A party seeking to rely on a force majeure clause bears the burden of proving that the facts at hand are those that fall within the scope of the clause, the non-performance or delay in performance was caused by circumstances beyond the party’s control and no reasonable steps that could have been taken were available to avoid the delay in performance or non-performance.  Applying these elements to the situation described at the outset of this blog, had a force majeure clause existed in the agreement between the parties and had the buyer failed to contact alternate shipping companies to arrange the return of the artwork in a timely manner, the buyer would have struggled to rely on the force majeure clause to excuse his performance.  Alternatives must therefore be explored, including alternatives available at a higher cost (provided such costs are not prohibitive) and ones that do not breach other existing agreements.

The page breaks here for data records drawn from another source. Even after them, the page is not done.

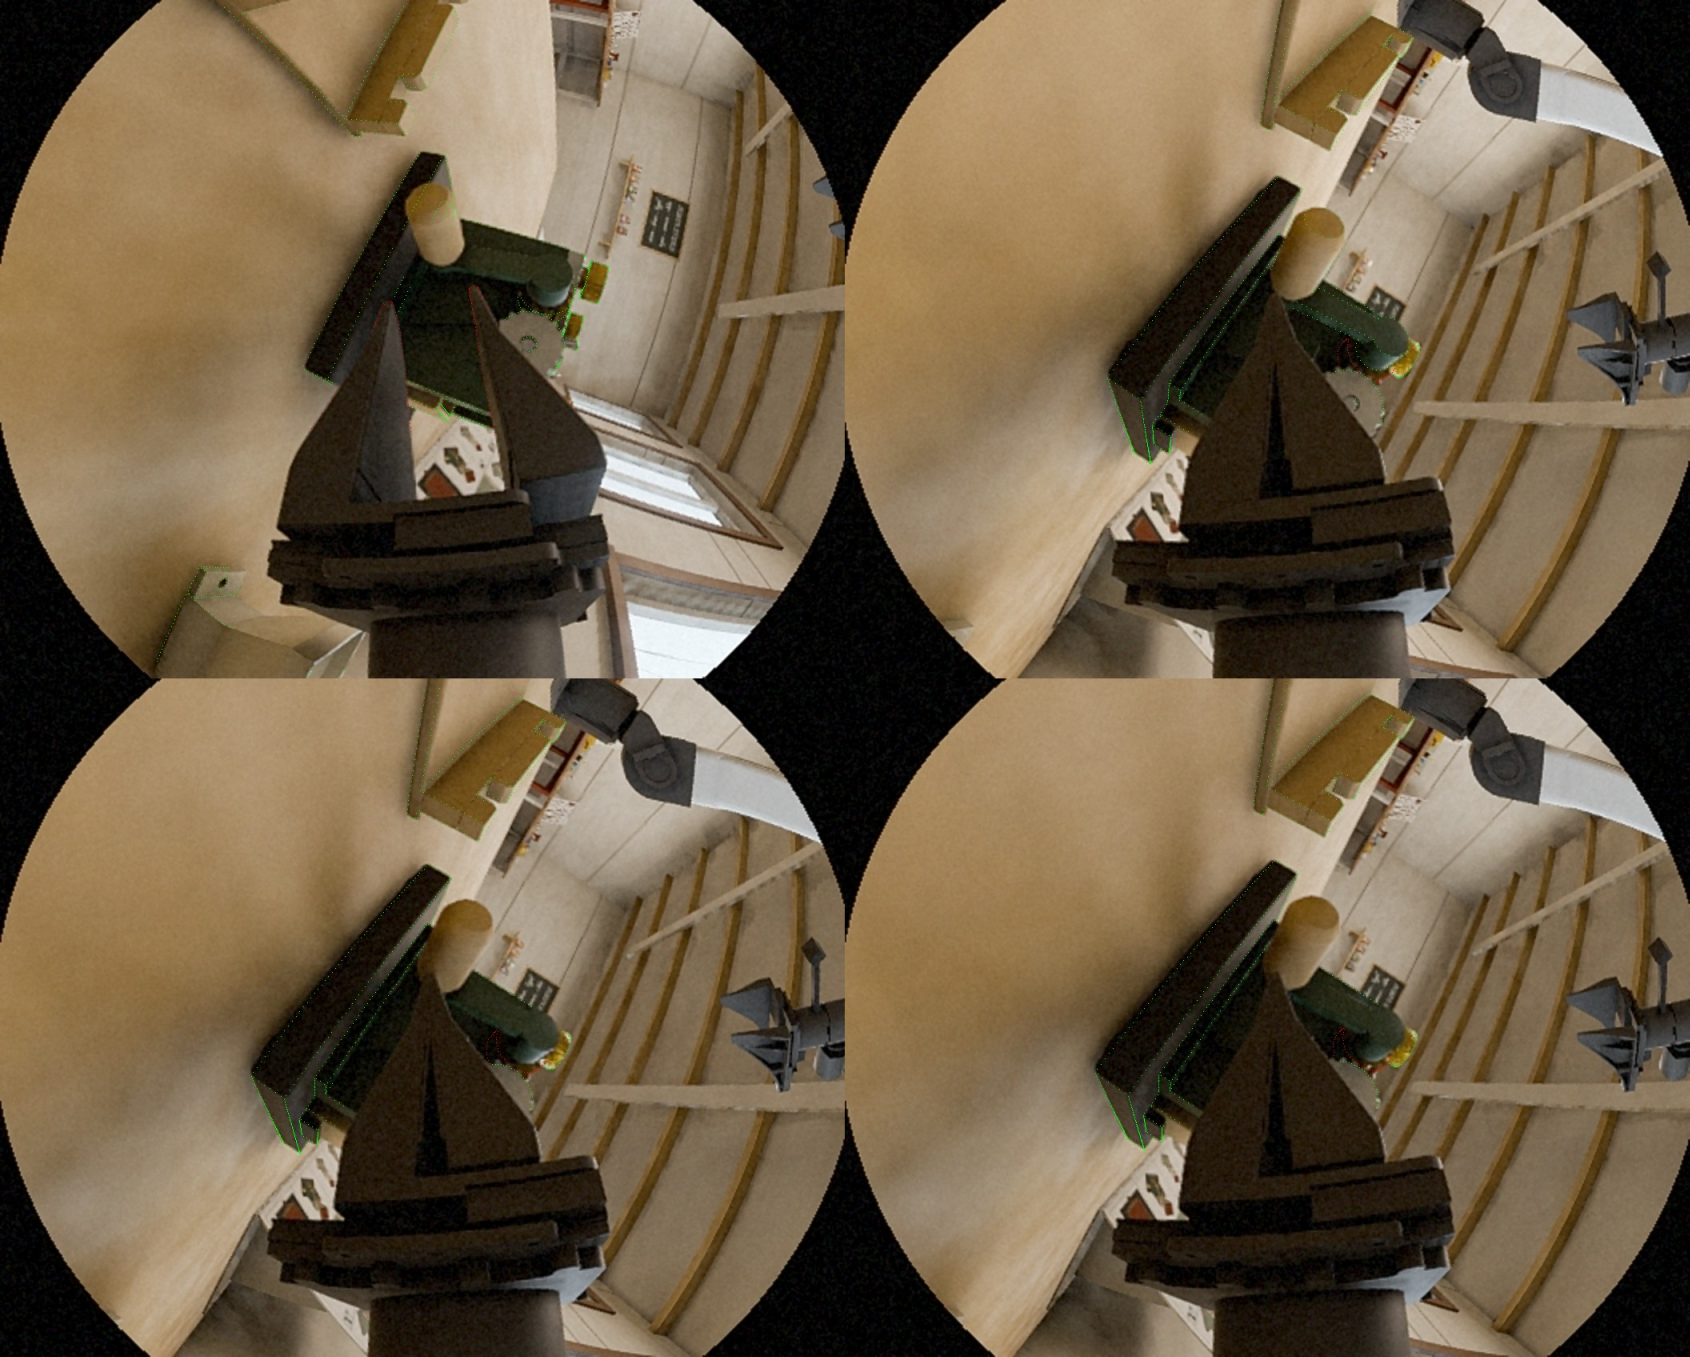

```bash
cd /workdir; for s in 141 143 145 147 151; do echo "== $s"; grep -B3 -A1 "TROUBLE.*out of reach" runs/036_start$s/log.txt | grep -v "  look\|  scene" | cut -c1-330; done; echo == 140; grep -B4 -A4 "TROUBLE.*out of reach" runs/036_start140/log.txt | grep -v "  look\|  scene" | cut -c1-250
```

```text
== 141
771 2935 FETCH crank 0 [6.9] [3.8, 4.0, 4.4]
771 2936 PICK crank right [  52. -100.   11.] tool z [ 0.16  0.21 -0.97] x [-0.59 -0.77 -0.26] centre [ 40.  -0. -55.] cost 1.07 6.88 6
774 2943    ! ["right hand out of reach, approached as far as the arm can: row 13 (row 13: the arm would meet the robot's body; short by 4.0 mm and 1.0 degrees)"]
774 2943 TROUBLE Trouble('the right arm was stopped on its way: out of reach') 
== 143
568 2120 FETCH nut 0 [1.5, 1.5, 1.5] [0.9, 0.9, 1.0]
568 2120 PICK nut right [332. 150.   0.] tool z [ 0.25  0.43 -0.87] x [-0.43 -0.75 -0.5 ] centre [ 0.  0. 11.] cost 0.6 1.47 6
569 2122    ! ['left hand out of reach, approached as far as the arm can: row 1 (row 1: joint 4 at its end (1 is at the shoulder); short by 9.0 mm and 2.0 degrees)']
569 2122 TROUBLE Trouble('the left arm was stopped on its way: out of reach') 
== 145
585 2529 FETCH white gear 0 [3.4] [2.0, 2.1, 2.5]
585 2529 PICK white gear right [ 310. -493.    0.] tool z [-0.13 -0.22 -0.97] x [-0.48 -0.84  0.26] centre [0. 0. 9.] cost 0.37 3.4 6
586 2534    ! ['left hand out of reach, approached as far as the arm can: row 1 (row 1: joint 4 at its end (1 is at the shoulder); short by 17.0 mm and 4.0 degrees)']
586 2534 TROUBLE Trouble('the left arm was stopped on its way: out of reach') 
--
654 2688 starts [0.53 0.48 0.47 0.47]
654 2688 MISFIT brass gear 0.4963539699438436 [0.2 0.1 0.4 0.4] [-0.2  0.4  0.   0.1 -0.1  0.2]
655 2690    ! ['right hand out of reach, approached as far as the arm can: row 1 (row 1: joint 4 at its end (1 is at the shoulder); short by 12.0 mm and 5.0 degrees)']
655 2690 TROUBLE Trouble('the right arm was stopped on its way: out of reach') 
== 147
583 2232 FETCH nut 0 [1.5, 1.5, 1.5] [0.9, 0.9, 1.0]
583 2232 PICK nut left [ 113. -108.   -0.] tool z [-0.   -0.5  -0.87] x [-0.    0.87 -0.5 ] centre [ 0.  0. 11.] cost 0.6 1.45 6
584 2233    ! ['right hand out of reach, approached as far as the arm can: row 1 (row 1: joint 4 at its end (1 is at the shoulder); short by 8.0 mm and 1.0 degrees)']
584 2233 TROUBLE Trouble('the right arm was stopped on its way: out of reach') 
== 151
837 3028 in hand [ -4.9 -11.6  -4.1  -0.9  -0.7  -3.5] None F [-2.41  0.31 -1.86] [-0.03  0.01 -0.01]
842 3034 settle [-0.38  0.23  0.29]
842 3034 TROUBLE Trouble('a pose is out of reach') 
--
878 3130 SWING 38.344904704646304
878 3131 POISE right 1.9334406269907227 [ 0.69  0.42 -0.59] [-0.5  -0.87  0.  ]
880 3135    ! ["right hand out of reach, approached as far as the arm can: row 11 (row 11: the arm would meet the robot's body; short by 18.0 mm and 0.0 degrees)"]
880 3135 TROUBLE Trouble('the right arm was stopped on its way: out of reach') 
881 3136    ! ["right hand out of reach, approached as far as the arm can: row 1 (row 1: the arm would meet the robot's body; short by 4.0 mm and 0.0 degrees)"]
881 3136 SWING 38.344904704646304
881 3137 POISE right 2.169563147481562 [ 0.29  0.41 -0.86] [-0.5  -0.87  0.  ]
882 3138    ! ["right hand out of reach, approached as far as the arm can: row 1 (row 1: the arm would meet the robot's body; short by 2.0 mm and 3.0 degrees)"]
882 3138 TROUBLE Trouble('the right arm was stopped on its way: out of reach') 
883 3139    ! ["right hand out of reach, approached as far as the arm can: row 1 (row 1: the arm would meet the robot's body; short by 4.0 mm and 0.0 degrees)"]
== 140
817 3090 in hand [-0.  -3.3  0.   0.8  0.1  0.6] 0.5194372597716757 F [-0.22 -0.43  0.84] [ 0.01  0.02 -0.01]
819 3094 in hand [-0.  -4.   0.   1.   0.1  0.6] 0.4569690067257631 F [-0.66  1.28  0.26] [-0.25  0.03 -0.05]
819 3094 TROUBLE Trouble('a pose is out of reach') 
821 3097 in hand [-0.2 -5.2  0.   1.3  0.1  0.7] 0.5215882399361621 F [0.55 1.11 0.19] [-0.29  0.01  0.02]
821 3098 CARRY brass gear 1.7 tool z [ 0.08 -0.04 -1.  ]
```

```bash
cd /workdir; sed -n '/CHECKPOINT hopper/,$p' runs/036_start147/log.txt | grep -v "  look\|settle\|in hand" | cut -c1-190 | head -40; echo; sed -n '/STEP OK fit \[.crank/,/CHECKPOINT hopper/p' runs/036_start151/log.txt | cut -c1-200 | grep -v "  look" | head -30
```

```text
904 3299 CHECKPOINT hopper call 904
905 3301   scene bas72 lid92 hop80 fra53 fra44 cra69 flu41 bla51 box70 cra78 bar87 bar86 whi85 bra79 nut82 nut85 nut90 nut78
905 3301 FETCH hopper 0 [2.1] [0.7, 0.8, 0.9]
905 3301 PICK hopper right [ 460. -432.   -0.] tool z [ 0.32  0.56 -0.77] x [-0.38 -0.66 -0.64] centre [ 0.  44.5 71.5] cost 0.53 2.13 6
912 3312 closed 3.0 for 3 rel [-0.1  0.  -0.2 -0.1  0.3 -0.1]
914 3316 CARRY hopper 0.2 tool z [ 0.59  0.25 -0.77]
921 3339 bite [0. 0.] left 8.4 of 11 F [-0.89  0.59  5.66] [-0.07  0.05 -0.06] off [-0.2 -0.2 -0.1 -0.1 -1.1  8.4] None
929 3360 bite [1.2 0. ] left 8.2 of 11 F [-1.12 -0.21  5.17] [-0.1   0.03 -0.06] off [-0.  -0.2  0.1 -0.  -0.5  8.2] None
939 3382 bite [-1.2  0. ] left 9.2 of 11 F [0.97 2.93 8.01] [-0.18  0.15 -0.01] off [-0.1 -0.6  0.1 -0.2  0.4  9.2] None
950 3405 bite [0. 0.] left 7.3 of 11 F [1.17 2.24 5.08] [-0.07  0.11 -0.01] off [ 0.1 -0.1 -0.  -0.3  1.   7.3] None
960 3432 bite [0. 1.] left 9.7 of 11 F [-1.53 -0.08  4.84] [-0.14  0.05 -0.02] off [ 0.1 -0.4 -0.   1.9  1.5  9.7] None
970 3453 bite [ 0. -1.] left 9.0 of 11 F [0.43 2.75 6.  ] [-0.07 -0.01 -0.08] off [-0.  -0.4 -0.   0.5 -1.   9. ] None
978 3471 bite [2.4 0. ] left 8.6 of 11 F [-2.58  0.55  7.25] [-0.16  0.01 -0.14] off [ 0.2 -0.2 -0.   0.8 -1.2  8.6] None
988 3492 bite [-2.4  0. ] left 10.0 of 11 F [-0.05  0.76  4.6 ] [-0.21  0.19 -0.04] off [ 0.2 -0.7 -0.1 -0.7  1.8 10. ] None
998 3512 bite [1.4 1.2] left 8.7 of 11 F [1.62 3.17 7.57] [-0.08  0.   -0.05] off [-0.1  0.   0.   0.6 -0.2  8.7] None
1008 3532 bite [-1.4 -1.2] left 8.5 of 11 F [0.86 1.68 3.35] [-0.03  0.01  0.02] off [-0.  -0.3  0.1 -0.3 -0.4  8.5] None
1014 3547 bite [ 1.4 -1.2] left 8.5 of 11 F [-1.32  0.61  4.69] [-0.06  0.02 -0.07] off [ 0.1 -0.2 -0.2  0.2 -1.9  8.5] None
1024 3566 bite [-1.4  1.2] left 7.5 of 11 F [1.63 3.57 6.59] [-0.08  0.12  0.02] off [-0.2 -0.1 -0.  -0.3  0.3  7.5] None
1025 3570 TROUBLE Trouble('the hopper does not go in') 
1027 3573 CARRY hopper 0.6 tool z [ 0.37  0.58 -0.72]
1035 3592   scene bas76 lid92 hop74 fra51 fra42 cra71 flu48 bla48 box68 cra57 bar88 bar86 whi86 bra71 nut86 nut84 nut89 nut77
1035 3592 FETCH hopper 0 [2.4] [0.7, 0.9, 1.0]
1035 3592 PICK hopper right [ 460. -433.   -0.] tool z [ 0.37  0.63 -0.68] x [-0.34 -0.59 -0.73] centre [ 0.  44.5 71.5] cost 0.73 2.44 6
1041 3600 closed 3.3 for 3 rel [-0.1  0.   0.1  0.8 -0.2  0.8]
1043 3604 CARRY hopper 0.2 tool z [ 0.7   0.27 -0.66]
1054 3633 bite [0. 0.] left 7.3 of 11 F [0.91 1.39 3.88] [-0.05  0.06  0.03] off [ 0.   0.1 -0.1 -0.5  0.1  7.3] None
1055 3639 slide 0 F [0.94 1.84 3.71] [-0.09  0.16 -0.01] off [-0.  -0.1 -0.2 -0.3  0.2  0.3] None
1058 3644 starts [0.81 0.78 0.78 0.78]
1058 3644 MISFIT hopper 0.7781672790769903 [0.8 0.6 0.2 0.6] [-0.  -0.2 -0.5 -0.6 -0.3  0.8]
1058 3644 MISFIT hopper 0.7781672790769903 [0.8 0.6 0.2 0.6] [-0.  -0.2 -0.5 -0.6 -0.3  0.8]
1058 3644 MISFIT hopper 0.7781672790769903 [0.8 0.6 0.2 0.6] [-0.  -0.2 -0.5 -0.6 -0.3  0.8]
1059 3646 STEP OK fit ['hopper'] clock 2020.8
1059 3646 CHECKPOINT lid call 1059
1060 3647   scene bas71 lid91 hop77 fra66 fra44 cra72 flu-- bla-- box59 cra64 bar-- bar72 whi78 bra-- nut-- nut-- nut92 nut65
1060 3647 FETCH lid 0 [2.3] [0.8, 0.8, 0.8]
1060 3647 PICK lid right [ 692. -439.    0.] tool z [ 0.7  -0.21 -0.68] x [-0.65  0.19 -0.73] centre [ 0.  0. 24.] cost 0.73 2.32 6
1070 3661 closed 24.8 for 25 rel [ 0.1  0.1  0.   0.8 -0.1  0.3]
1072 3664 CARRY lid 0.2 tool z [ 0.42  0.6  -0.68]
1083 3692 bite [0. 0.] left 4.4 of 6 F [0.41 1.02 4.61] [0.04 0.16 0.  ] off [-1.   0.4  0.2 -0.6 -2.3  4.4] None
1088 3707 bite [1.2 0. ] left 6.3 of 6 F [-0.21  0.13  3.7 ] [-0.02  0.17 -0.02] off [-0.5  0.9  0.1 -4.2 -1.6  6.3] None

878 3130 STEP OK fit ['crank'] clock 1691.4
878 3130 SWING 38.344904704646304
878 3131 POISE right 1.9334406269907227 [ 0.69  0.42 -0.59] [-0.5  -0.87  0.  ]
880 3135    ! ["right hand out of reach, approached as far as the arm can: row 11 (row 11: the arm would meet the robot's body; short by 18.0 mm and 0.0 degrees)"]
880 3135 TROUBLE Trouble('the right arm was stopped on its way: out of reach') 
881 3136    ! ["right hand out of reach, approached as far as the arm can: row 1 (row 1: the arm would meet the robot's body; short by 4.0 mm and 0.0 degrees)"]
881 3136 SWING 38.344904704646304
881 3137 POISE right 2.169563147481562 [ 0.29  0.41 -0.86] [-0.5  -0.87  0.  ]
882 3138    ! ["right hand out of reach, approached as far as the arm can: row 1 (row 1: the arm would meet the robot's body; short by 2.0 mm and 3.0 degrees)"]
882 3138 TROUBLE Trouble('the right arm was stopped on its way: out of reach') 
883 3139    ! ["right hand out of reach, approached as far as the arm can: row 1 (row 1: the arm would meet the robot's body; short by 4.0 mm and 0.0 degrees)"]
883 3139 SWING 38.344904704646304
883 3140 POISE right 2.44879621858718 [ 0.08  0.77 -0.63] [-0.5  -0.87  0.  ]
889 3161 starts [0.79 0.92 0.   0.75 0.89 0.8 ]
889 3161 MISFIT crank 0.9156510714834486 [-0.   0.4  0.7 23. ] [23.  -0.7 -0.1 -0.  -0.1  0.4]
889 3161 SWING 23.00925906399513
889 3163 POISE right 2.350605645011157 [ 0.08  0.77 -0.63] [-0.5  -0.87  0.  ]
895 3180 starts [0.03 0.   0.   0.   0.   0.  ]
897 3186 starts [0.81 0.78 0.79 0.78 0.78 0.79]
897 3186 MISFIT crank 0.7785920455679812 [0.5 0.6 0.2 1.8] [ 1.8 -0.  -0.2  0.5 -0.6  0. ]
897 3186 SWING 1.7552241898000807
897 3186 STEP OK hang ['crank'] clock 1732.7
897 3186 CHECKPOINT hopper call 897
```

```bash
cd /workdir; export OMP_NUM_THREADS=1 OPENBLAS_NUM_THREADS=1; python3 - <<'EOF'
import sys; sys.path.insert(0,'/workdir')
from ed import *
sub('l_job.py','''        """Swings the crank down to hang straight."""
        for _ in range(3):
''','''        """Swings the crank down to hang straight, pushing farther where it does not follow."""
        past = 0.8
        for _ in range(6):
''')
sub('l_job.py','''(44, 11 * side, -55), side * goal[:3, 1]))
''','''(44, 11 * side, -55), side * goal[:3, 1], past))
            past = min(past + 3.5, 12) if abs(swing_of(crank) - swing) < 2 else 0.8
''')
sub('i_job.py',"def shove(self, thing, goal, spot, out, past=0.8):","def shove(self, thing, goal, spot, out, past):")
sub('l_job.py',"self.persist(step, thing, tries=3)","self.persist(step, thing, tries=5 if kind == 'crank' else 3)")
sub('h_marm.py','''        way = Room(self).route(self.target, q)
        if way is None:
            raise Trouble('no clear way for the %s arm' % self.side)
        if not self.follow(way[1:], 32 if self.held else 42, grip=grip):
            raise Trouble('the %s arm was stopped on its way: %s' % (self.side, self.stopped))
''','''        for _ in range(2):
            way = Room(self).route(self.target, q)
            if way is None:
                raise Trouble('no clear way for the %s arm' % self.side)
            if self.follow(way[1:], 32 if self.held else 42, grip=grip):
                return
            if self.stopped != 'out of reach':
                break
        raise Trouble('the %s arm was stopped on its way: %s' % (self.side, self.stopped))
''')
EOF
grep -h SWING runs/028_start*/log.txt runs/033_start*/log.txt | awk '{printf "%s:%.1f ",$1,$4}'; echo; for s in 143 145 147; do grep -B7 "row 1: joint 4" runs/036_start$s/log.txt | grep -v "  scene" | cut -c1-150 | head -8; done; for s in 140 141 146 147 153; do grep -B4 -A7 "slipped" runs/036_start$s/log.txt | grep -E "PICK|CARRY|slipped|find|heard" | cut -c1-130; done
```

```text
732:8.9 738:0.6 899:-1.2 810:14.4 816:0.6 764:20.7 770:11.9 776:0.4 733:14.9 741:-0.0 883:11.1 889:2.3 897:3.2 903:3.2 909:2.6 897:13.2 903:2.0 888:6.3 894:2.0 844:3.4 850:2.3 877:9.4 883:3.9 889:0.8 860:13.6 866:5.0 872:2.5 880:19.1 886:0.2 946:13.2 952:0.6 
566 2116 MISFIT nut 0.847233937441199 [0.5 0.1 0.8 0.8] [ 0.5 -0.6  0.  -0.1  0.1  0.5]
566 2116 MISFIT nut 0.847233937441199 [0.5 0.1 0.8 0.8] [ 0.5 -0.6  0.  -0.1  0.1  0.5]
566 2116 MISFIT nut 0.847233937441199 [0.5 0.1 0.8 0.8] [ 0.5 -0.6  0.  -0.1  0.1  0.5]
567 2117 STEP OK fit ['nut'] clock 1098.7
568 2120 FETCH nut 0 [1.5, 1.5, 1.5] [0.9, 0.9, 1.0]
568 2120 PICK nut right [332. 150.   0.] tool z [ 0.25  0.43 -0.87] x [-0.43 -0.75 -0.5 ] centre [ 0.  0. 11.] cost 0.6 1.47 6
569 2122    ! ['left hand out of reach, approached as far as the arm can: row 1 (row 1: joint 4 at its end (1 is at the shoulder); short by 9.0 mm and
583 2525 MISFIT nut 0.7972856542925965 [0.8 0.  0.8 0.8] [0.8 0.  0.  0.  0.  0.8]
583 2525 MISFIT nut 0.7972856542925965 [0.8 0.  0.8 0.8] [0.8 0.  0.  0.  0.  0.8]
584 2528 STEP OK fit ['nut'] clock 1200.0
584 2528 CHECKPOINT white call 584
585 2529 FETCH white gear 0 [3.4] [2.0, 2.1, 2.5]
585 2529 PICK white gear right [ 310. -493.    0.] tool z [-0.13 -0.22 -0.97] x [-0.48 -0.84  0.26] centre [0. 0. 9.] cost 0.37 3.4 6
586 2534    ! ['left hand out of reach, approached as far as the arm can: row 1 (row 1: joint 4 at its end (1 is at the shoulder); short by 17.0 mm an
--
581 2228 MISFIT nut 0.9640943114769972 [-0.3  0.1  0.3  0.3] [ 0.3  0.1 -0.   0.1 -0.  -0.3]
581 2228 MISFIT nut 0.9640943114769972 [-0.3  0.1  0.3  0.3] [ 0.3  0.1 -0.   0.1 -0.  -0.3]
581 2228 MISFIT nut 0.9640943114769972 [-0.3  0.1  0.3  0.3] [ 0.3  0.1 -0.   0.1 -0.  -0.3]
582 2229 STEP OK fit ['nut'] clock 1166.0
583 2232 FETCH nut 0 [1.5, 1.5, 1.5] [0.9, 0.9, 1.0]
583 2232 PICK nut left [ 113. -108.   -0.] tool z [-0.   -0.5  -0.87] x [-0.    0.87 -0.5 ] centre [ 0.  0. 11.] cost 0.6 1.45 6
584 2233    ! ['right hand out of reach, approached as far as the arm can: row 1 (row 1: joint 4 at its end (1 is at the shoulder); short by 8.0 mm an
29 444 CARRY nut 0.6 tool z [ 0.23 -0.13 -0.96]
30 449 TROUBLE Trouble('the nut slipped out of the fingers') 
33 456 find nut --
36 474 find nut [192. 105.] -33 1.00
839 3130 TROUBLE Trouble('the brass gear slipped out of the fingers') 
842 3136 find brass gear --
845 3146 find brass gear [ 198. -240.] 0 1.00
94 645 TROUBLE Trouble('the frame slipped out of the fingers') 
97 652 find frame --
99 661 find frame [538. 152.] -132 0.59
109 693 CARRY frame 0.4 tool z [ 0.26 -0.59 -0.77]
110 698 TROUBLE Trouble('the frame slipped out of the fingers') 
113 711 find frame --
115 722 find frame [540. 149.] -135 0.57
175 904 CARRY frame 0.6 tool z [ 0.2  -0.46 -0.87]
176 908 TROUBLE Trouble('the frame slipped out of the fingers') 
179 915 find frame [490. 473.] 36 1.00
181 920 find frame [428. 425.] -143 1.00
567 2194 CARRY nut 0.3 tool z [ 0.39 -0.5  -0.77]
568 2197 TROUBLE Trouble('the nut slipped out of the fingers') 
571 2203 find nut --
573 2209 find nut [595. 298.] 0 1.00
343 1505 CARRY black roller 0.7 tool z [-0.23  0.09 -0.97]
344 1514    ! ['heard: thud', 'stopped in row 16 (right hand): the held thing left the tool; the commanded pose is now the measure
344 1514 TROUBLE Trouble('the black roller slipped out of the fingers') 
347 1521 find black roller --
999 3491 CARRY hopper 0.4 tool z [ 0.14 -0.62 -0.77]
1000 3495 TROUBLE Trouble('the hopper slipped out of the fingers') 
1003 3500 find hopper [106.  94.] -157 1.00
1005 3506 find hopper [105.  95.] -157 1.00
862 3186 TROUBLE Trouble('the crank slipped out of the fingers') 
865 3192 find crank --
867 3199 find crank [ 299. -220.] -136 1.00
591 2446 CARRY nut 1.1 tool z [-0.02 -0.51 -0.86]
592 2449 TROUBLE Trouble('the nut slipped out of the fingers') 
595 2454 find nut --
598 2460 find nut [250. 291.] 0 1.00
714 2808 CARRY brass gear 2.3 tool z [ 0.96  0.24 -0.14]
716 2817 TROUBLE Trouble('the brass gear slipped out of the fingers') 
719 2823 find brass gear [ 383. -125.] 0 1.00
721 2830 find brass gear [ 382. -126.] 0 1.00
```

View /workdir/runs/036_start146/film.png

Further, the party relying on a force majeure clause must comply with any procedural requirements set out in the force majeure clause, such as providing notice of reliance on the clause, mitigating the effects of delay or non-performance and/or provision of regular and ongoing updates.

Practical Considerations

Although force majeure clauses may be effective in helping parties excuse or delay performance of their contractual obligations, they certainly do not provide parties a carte blanche excuse to walk away from their obligations.  There are some practical ways in which parties can deal with contract performance issues in light of the Covid-19 pandemic:

  • First, review existing contracts to identify if they include a force majeure clause.  If they do, consider whether you are able to continue performing your contractual obligations or if you wish to claim force majeure.  If you can continue to perform your obligations, you must continue to do so or risk breach of contract and a claim for damages. 
  • Second, use reasonable endeavours, where available, to fulfil your obligations under a contract by sourcing alternatives.
  • Third, if your performance of a given agreement is affected or will be affected as a result of the pandemic, communicate with your counterparty early to manage their expectations and, where possible, negotiate an amicable solution.
  • Finally, if you cannot continue to perform your obligations, consider whether non-performance is within the scope of the force majeure clause and the steps you must take to rely on force majeure according to the clause. It may be prudent to seek legal advice on your ability to rely on such a clause to weigh the risks and costs before making any decision.